10% - Gardez ce chiffre à l’esprit en lisant les pages suivantes.
Il s’agit du rendement annuel moyen de l’indice S&P 500, qui mesure la performance des actions américaines depuis sa création en 1926.1 C’est la notion de moyenne qui importe ici, car les 94 années couvertes par l’indice ont connu bon nombre de fluctuations majeures à la hausse comme à la baisse. Ce chiffre témoigne par ailleurs de la force, de la régularité et de la résilience du marché actions, avec des rendements à long terme dépassant de loin ceux d’autres grandes classes d’actifs telles que les obligations et les matières premières.2 Les investisseurs qui se sont engagés sur la voie de l’investissement à long terme ont été généreusement récompensés.
Rester investi sur le long terme est bien évidemment plus facile à dire qu’à faire.
L’exercice impose en effet une bonne dose de sang-froid pour ne pas perdre de vue ses objectifs de placement distants de plusieurs années alors que les mauvaises nouvelles se multiplient et que les pertes s’accumulent. Dans un contexte de perte de confiance découlant de l’effondrement des marchés, il est facile d’oublier que les événements traversés n’ont rien d’inédits et qu’ils posent même souvent les bases d’opportunités futures.

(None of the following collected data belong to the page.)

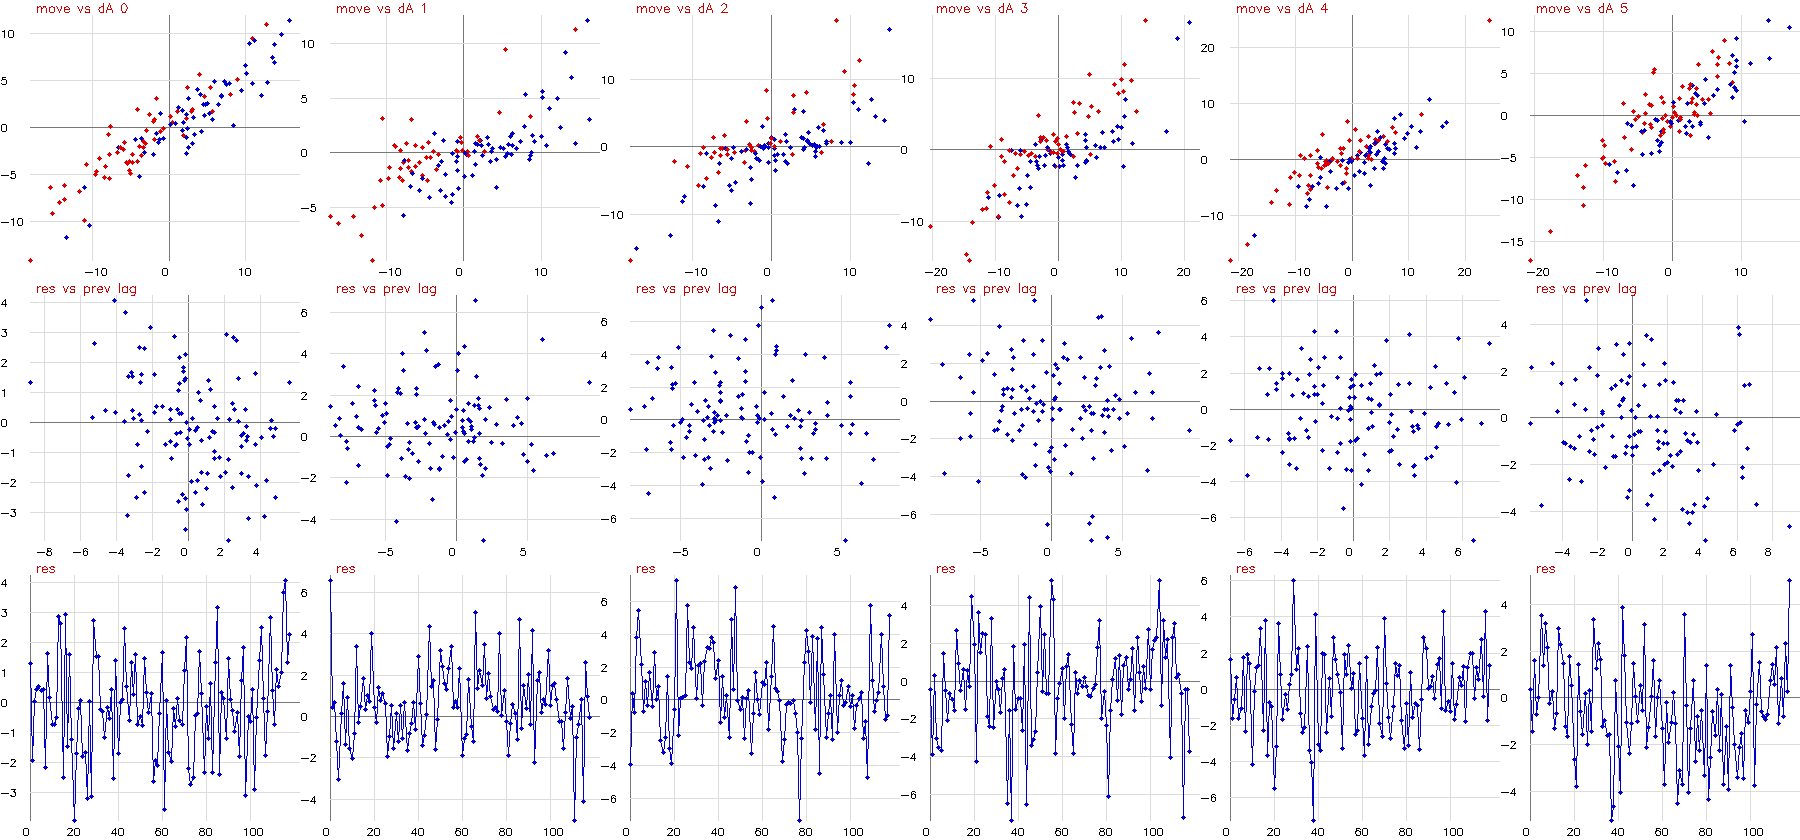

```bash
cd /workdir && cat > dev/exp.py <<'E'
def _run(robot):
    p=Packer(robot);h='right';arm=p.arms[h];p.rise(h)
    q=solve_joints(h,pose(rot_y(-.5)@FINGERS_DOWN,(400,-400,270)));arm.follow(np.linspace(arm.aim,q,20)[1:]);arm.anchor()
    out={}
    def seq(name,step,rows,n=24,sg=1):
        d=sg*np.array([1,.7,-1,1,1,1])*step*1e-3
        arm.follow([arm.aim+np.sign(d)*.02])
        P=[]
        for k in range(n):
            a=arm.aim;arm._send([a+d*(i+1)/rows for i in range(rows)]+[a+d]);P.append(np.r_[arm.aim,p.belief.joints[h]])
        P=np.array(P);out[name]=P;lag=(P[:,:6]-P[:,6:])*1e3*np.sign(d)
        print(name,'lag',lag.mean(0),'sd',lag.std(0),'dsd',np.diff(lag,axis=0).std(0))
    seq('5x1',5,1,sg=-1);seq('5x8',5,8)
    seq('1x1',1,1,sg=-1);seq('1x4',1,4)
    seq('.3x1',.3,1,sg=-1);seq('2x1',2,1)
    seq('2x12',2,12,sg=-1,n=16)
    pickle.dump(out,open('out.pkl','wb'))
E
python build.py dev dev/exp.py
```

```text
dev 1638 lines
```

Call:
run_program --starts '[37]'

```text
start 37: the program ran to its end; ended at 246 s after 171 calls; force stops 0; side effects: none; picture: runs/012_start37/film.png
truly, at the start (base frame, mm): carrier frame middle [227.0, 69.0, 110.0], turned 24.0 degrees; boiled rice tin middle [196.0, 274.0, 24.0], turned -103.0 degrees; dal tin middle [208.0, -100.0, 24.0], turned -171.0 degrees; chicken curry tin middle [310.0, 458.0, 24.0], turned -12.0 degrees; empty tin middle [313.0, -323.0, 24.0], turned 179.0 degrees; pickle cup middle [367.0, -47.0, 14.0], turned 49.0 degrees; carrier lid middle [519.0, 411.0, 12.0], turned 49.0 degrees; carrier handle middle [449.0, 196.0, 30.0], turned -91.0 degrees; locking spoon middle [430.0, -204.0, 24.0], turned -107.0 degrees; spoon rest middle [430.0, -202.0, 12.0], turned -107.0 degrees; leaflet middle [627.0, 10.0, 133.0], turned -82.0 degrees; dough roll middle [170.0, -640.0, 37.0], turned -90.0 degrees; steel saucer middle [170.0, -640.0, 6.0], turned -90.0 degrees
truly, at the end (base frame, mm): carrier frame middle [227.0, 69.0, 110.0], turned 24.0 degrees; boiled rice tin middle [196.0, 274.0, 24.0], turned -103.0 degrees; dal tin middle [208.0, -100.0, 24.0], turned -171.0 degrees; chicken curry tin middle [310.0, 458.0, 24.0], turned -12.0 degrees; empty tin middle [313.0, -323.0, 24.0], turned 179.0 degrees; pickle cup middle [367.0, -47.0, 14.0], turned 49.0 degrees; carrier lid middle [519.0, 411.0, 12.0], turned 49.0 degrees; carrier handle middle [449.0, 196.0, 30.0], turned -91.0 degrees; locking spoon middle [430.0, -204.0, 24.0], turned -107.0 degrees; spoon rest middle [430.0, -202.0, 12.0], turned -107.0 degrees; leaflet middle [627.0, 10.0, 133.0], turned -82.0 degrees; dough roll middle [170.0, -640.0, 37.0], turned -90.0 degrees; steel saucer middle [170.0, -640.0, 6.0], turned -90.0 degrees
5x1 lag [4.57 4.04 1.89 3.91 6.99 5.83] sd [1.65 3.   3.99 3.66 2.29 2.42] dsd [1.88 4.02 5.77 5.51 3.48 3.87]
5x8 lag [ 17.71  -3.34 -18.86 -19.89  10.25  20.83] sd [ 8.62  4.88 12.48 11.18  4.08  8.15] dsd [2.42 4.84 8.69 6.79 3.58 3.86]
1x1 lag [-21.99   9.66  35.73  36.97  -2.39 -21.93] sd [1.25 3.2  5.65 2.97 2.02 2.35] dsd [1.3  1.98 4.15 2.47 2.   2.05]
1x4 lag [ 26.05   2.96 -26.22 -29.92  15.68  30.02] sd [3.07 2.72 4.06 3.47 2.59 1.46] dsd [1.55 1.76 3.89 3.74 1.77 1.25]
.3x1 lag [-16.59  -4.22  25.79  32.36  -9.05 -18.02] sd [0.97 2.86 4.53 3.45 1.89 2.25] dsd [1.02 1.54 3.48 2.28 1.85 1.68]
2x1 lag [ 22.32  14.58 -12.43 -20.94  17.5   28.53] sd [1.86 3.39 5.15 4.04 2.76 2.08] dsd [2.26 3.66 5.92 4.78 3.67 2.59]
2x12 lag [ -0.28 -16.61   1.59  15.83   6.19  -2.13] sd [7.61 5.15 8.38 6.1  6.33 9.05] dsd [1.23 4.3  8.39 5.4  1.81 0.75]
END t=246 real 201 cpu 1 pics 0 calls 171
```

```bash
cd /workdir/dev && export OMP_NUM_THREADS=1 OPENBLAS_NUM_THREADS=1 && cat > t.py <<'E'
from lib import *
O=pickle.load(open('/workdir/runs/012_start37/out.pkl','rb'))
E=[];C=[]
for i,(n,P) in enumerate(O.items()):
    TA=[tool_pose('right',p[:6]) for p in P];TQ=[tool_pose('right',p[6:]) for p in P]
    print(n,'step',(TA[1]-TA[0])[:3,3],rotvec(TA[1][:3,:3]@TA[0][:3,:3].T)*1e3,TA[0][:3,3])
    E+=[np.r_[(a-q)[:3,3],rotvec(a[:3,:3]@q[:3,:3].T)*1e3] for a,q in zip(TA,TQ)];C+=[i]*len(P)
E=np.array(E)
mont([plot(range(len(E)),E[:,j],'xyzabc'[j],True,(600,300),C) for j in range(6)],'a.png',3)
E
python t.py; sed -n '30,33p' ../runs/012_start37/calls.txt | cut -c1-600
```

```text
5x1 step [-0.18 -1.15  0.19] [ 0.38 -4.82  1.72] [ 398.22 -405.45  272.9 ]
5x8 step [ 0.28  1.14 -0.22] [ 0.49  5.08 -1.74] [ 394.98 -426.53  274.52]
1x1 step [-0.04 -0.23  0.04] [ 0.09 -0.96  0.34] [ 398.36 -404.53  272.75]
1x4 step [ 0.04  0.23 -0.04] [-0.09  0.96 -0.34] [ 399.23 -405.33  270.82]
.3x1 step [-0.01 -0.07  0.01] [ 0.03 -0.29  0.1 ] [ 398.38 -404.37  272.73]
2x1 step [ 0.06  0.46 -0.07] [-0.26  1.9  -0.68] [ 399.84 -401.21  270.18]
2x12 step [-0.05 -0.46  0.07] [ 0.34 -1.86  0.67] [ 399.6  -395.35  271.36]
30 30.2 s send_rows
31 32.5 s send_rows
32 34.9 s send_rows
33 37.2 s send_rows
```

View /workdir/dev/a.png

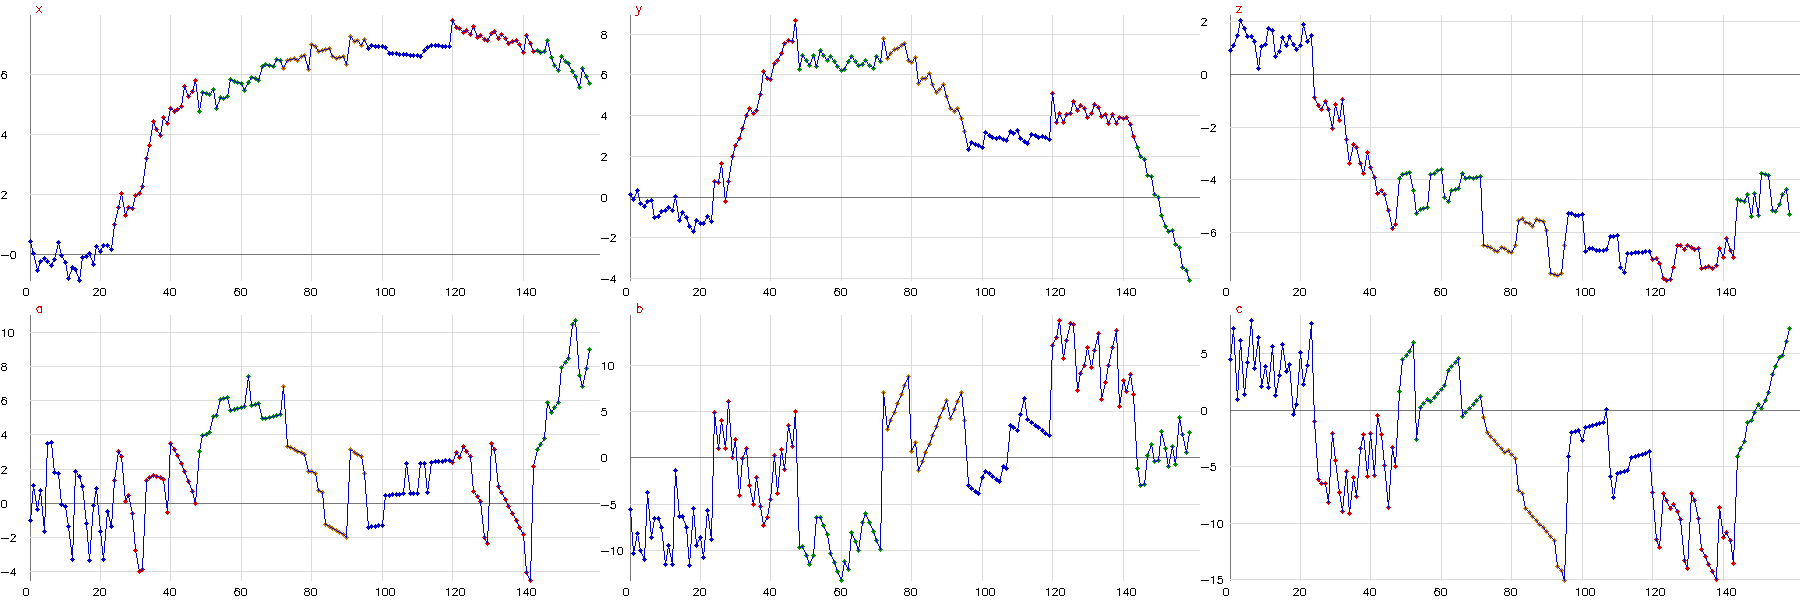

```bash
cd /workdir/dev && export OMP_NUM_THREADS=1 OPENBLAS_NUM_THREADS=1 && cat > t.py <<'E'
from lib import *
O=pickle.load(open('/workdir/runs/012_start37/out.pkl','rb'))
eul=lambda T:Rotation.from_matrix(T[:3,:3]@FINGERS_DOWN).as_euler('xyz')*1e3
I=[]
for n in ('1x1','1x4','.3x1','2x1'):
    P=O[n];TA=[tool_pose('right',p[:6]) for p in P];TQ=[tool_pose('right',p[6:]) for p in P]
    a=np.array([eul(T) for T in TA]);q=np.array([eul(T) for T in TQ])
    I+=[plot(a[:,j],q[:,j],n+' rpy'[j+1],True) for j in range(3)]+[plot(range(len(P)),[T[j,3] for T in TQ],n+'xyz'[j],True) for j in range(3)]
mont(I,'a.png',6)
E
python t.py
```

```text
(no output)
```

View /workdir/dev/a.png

La performance positive des actions dans la durée rend le tableau d’ensemble des plus attrayants. Cependant, un examen plus attentif peut faire apparaître quelques détails disgracieux. Depuis son lancement, le S&P 500 a ainsi connu 11 phases de repli de 20% ou plus par rapport à un sommet historique (seuil à partir duquel l’on parle généralement de marché baissier), à chaque fois dans des circonstances différentes et avec des reprises de durée variable par la suite.
Quel enseignement tirer de l’investissement en phase de marchés baissiers ?
Premièrement, nous sommes de mieux en mieux armés pour y faire face. Dans le sillage de chaque marché baissier, de nouvelles réformes liées à la structure du marché, au trading et aux règles d’investissement voient le jour sous l’impulsion des principaux acteurs du marché et des régulateurs, dont nous pouvons aujourd’hui tirer parti alors que nous sommes à nouveau confrontés à une contraction structurelle. La politique monétaire a aussi évolué. Nous nous sommes habitués à – et attendons – une intervention agressive et rapide des banques centrales pour soutenir le fonctionnement du marché et la confiance des investisseurs.
Deuxièmement, les marchés finissent toujours par se redresser. La volatilité (dans les deux sens) est absorbée dans la tendance haussière à long terme. Les investisseurs qui maintiennent le cap traversent certes des turbulences sur le moment, mais ressortent gagnants dans la durée.
2020 : composer avec la pandémie et ses conséquences.
Bien que certains aspects du ralentissement aujourd’hui enregistré par les marchés soient inédits, ces enseignements nous permettent de mettre les choses en perspective et d’anticiper l’évolution de la situation.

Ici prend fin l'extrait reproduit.